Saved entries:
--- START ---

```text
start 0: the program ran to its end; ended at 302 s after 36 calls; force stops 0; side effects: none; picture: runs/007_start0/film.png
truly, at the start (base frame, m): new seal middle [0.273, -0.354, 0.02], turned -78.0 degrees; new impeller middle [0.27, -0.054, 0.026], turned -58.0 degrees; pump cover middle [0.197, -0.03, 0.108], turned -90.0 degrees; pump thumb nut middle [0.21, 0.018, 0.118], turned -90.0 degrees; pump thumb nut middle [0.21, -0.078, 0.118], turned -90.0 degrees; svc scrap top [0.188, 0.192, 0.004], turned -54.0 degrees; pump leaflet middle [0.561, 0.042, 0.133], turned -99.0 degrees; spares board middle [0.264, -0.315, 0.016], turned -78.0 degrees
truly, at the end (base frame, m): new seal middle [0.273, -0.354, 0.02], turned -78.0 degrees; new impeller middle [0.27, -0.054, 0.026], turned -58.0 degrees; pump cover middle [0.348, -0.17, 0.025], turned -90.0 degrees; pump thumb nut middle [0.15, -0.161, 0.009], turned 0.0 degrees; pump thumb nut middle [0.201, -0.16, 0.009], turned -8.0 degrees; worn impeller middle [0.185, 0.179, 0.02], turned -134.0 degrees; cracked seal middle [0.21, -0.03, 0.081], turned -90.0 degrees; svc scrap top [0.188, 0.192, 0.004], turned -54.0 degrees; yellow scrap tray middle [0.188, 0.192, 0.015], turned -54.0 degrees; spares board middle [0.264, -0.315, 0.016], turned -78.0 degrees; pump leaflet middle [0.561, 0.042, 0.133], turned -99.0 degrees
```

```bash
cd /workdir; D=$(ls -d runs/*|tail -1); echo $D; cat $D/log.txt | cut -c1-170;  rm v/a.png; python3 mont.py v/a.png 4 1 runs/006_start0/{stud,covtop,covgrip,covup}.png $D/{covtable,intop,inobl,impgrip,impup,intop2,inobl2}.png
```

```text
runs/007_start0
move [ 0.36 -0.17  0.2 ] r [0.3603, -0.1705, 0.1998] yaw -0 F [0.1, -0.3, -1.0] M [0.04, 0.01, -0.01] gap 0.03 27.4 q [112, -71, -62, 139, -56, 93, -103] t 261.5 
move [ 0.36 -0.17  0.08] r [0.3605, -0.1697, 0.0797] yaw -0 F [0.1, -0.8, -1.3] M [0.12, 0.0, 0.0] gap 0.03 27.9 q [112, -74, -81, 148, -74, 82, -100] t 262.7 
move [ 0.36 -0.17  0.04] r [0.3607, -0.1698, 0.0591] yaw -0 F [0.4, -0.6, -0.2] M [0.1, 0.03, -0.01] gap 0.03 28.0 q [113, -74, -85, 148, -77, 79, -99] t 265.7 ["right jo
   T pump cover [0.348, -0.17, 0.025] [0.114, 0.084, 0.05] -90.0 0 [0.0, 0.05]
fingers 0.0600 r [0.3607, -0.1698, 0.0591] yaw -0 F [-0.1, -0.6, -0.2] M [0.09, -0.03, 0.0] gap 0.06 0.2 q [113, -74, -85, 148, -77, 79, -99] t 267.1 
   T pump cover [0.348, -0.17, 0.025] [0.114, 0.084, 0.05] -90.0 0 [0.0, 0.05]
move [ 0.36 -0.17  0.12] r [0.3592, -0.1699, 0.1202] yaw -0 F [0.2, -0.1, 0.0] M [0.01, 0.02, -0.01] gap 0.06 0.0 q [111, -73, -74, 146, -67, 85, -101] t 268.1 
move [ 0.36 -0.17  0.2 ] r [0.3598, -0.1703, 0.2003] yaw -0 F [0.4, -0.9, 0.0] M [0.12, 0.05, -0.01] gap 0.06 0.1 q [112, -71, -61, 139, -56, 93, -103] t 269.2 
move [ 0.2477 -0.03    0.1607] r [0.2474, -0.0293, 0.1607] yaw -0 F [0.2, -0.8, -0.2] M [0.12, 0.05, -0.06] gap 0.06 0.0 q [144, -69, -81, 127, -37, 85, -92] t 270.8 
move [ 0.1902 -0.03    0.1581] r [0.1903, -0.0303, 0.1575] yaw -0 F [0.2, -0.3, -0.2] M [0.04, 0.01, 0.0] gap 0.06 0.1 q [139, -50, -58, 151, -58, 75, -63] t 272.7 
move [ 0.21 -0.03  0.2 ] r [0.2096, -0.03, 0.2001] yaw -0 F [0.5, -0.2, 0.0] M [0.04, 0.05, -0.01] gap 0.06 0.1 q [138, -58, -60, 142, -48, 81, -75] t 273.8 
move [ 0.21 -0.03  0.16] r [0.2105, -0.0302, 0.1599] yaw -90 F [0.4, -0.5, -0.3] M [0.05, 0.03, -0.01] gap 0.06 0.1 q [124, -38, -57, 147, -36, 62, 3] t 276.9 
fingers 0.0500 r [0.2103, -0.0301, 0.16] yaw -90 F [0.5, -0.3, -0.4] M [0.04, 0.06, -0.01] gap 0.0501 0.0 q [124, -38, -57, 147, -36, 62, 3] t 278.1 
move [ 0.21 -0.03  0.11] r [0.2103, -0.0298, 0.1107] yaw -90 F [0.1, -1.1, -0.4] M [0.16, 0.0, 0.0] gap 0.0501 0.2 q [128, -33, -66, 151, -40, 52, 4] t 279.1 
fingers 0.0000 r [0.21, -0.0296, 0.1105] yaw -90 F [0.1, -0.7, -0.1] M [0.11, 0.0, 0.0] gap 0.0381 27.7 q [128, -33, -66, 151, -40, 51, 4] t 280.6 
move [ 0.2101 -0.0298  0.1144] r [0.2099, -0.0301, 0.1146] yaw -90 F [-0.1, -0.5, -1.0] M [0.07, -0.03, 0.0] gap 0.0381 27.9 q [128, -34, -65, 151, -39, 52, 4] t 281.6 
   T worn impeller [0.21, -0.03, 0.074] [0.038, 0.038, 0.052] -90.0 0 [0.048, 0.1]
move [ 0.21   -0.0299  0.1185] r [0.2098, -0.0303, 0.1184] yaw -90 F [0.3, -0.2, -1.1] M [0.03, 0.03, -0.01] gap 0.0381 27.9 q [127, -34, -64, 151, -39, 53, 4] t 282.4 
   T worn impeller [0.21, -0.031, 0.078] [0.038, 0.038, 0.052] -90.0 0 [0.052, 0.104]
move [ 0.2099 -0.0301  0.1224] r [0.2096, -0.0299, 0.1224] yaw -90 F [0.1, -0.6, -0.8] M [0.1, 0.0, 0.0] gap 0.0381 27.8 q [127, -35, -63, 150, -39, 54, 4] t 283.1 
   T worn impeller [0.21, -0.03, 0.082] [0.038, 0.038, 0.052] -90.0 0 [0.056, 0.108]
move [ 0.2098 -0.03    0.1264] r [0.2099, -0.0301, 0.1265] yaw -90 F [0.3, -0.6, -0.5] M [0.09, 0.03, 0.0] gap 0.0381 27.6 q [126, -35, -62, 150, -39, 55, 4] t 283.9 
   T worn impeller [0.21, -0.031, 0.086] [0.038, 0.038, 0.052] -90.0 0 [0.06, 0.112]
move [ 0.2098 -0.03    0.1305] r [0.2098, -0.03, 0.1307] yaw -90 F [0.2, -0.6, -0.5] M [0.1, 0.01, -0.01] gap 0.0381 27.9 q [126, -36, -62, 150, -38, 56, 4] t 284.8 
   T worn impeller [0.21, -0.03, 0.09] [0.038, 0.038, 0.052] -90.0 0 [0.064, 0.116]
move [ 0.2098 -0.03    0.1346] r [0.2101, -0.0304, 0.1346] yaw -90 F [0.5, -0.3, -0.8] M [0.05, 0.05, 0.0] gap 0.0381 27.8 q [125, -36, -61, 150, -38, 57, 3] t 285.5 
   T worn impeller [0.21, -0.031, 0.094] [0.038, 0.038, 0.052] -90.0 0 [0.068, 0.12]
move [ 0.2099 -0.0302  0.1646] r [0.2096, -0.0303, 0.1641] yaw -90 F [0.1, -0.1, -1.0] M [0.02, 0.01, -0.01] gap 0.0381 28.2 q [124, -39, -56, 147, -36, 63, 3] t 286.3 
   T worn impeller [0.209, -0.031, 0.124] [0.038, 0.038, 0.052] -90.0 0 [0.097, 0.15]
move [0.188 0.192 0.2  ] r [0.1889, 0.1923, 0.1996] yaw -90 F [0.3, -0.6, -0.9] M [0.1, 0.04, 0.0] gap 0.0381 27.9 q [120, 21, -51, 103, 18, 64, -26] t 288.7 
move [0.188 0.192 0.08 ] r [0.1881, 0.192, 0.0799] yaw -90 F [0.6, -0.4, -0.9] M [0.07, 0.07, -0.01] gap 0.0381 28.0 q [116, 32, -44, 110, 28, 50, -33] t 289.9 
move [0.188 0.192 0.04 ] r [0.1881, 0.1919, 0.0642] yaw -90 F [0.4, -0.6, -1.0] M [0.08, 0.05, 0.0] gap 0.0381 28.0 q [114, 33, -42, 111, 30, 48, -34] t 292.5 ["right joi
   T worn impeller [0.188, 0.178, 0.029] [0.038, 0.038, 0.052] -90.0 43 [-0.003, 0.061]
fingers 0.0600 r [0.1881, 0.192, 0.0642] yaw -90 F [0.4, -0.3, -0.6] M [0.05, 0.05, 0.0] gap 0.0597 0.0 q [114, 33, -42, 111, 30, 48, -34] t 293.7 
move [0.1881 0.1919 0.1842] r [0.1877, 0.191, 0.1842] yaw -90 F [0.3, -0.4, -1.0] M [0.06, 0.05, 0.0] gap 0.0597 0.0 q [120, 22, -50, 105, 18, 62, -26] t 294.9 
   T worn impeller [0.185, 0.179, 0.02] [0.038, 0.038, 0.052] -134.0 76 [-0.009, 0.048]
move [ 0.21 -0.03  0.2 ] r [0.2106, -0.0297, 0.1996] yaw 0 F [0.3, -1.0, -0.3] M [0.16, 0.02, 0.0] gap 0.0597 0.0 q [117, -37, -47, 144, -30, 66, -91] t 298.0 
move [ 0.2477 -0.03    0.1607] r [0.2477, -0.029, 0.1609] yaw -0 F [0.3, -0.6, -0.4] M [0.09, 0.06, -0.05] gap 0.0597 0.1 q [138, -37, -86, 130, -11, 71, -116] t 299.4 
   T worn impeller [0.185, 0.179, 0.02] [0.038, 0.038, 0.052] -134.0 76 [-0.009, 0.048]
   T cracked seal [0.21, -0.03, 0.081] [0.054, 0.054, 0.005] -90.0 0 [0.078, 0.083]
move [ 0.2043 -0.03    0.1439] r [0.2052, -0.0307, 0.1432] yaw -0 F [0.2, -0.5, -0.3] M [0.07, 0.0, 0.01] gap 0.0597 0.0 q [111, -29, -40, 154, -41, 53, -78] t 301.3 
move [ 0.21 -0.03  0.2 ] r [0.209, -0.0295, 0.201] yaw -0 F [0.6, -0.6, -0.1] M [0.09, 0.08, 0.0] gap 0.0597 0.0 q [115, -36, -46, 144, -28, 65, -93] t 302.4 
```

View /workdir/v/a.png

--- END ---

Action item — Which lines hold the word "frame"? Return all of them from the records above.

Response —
truly, at the start (base frame, m): new seal middle [0.273, -0.354, 0.02], turned -78.0 degrees; new impeller middle [0.27, -0.054, 0.026], turned -58.0 degrees; pump cover middle [0.197, -0.03, 0.108], turned -90.0 degrees; pump thumb nut middle [0.21, 0.018, 0.118], turned -90.0 degrees; pump thumb nut middle [0.21, -0.078, 0.118], turned -90.0 degrees; svc scrap top [0.188, 0.192, 0.004], turned -54.0 degrees; pump leaflet middle [0.561, 0.042, 0.133], turned -99.0 degrees; spares board middle [0.264, -0.315, 0.016], turned -78.0 degrees
truly, at the end (base frame, m): new seal middle [0.273, -0.354, 0.02], turned -78.0 degrees; new impeller middle [0.27, -0.054, 0.026], turned -58.0 degrees; pump cover middle [0.348, -0.17, 0.025], turned -90.0 degrees; pump thumb nut middle [0.15, -0.161, 0.009], turned 0.0 degrees; pump thumb nut middle [0.201, -0.16, 0.009], turned -8.0 degrees; worn impeller middle [0.185, 0.179, 0.02], turned -134.0 degrees; cracked seal middle [0.21, -0.03, 0.081], turned -90.0 degrees; svc scrap top [0.188, 0.192, 0.004], turned -54.0 degrees; yellow scrap tray middle [0.188, 0.192, 0.015], turned -54.0 degrees; spares board middle [0.264, -0.315, 0.016], turned -78.0 degrees; pump leaflet middle [0.561, 0.042, 0.133], turned -99.0 degrees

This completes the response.